Thekla, der JuSo-Vertreterin, wurde vor allem zum Vorwurf gemacht, der Politik der Bundes-SPD nahe zu stehen, wenn sie sich JuSo nenne. Thekla erklärte hingegen, die JuSos  seien ein eigenständiger Verband und übt selbst auch Kritik an der SPD. Für die Liberale Hochschulgruppe wurde die Frage aufgeworfen, wie sie die Viertelparität bewerte. 

 Viertelparität” bedeutet, dass in den verschiedenen Gremien der HU die einzelnen Statusgruppen je ein Viertel der Stimmen erhalten. Die Statusgruppen sind Professor*innen, Student*innen, wissenschaftliche Mitarbeiter*innen und sonstige Mitarbeiter*innen. Darüber musste Tim von der Liberalen Hochschulgruppe erst in der Diskussion aufgeklärt werden, erklärte dann aber, das Konzept klinge  erstmal gut”. Außerdem wurde die Aversion der Linken Liste gegen die Polizei thematisiert, was diese damit begründete, dass der Sicherheitsdienst auf dem Campus zuständig sei und die Polizei insbesondere keine Sicherheit für Queere, Wohnungslose oder von Rassismus betroffenen Personen biete. Auf die Frage hin, ob Polizei bei einem potenziellen Amoklauf auf dem Campus erlaubt wäre, entgegnete Ali von der Linken Liste, dass die Polizei gegen Amokläufer nicht helfen würde. 

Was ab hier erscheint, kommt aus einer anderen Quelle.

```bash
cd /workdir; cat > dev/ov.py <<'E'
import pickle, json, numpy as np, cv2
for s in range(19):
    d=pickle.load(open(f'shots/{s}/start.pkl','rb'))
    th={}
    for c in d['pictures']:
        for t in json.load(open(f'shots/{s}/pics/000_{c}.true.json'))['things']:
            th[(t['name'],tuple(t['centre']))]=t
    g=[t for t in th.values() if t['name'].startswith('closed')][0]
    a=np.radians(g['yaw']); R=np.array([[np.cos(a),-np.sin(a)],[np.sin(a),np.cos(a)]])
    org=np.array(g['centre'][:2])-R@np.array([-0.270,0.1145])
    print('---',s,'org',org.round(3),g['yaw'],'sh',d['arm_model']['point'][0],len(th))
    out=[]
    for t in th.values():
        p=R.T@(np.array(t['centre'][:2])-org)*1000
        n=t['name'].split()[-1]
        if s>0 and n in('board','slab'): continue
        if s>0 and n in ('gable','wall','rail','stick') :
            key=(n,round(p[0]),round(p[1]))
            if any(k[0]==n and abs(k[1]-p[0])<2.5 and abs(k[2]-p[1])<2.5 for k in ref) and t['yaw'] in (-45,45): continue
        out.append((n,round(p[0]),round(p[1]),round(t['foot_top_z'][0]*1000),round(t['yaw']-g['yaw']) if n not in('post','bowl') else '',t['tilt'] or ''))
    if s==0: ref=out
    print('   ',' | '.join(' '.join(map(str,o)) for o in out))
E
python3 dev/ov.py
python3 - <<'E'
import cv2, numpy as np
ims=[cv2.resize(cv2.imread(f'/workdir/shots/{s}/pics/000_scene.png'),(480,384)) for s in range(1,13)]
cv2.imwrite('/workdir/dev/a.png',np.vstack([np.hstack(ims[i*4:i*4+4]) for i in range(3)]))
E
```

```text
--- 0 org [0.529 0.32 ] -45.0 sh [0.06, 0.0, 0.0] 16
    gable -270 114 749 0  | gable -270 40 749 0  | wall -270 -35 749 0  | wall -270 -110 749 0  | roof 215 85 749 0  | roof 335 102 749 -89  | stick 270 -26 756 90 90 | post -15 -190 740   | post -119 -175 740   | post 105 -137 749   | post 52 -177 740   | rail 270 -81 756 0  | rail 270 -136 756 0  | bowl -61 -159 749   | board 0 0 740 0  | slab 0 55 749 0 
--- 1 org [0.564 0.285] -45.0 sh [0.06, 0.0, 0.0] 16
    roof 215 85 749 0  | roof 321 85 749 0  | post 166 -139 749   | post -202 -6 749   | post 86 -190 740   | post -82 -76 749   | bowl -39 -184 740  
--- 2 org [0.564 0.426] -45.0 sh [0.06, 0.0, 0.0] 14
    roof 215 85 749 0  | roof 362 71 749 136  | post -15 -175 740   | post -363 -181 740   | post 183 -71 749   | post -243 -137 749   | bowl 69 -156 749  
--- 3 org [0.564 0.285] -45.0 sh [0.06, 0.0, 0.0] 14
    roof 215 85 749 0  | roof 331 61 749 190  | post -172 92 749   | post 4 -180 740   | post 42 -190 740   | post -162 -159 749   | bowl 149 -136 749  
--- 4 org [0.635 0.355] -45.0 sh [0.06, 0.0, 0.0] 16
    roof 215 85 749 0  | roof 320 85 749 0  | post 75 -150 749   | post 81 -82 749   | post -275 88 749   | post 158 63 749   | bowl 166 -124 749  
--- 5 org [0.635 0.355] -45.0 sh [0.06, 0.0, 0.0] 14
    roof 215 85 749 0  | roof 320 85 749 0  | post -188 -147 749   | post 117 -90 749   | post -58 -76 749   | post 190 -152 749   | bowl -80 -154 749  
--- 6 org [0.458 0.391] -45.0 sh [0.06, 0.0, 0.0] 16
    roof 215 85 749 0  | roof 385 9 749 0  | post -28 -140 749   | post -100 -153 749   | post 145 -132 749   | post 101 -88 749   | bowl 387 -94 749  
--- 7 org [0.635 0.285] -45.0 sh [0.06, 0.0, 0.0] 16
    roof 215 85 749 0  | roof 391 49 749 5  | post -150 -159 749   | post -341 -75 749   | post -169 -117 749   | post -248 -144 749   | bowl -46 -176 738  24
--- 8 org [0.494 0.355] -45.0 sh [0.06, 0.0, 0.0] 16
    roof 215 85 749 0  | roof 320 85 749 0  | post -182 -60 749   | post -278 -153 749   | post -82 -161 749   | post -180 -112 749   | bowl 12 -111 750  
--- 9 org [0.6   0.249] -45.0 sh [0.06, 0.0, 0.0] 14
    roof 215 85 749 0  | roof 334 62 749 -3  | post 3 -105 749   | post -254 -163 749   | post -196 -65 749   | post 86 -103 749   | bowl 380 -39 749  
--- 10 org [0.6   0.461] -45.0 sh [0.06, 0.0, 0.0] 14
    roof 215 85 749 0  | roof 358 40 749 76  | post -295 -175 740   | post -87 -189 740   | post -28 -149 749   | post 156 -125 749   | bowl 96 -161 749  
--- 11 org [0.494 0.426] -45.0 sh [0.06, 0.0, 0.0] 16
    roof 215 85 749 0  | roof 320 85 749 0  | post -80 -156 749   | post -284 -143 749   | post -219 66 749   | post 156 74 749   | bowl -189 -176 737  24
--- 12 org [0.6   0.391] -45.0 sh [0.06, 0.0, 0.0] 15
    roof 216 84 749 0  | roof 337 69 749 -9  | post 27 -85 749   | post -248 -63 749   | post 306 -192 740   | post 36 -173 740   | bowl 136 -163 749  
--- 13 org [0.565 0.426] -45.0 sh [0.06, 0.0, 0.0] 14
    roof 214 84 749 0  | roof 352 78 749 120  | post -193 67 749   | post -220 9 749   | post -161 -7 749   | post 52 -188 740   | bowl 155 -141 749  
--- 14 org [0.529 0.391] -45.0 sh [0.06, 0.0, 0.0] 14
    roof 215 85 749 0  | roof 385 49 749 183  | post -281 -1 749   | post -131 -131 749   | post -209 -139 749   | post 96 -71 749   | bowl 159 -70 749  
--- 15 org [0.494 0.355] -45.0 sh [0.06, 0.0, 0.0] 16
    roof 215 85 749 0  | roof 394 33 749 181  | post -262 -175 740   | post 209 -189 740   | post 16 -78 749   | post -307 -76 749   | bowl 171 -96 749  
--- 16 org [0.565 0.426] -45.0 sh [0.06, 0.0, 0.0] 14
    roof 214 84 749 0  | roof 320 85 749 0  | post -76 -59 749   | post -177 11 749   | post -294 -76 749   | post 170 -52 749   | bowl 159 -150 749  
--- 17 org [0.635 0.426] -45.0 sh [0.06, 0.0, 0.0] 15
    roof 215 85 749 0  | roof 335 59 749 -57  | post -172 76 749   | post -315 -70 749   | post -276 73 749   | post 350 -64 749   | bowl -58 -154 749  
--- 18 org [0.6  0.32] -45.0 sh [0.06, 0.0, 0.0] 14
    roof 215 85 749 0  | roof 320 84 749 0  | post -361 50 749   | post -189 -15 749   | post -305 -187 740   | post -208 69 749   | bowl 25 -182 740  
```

Die Frage der geringen Wahlbeteiligung – bei der letzten Wahl knapp fünf Prozent – mussten alle Listen beantworten.  VODKA erklärte, dass es mit dem Ende der „stiefmütterlichen“ Behandlung der Campi Nord und Adlershof auch zu einer höheren Wahlbeteiligung kommen werde. Nach der Linken Liste gebe es ein falsches Verständnis von der Uni, da diese nicht nur existiere, um einen Abschluss zu erwerben, sondern auch, um sich politisch zu engagieren und zum Diskurs beizutragen. Um in dieser Hinsicht eine Veränderung herbeizuführen zu können, müsse die Hochschulpolitik wieder mehr in die Realität zurück und den Student*innen näher gebracht werden. Außerdem sollten die StuPa-Sitzungen laut OLKS nicht mehr so „trocken“ sein. Die Liberale Hochschulgruppe plädierte dafür, aufzuhören, „Weltpolitik zu spielen“ und sich wieder mehr auf reine Hochschulpolitik zu konzentrieren.

Wie steht es um die Klimapolitik?

Die Frage der Klimapolitik der HU blieb lange unerwähnt, erst auf Nachfrage der UnAufgefordert bezogen die Listen dazu Stellung. VODKA, so Tobias, ihr Repräsentant, setze auf erneuerbare Energien, nutzbare Dachflächen an der HU und einen Ausbau der Klimaforschung. Für die IYSSE laute die Devise, Superreiche zu enteignen und das gesamte derzeitige System zu verändern, erklärte Gregor Kahl. Die JuSos sprachen sich ebenfalls für erneuerbare Energien und die Beibehaltung des Semestertickets aus.  Ewig und Drei Tage” nannte außerdem die vermehrte Anschaffung von Fahrradständern, Flächenentsiegelung und Energieeffizienz bei Neuanschaffungen von (IT-)Technik. Die Linke Liste setzt ebenfalls auf die genannten Klimaanforderungen, fügte aber zudem noch mehr klimathematische Lehre und Hörsaalbesetzungen hinzu, um sich weiter zu solidarisieren. Leah, Repräsentantin der OLKS, sprach sich für eine geringere Energieverschwendung aus und wies dabei exemplarisch auf die lang brennenden Lichter im Grimm-Zentrum hin. 

Die Diskussionsrunde fand im Vorfeld der StuPa-Wahl an der HU statt. Am 04. Juli werden die Student*innen der HU an die Urne gebeten, um eine der Listen ins Studierendenparlament zu wählen. Das Parlament wählt die Referent*innen und verfügt auch über einen üppigen Haushalt, der sich aus den Beiträgen aller Student*innen speist. Pro Jahr kommt so ein Etat von ca. 800.000 Euro zusammen, über den die gewählten Repräsentant*innen entscheiden dürfen. Vor diesem Hintergrund erschien die Debatte der Elefantenrunde manchmal unseriös. Während viele der Sprecher*innen bei der Sache blieben, plädierten andere dafür, Roboter das Studium erledigen zu lassen und währenddessen die Zeit in der Kneipe zu verbringen. 


Foto: Heike Zappe | Stabsstelle Presse- und Öffentlichkeitsarbeit

1 KOMMENTAR

  1. Bei der Berichterstattung nur auf einen Bruchteil der anwesenden Listen einzugehen, und alle anderen unerwähnt zu lassen kann man sicherlich machen, ist aber alles andere als objektiv.

    P.S: Das 28. Studierendenparlament hat sich in seiner 2. Sitzung am 15.07.2020 mehrheitlich dafür ausgesprochen alle Studierende durch Roboter zu ersetzen. Vor diesem Hintergrund ist die Forderung Roboter das Studium erledigen zu lassen und währenddessen die Zeit (sinnvoll) in der Kneipe zu verbringen ein durchaus seriöser und konstruktiver Vorschlag.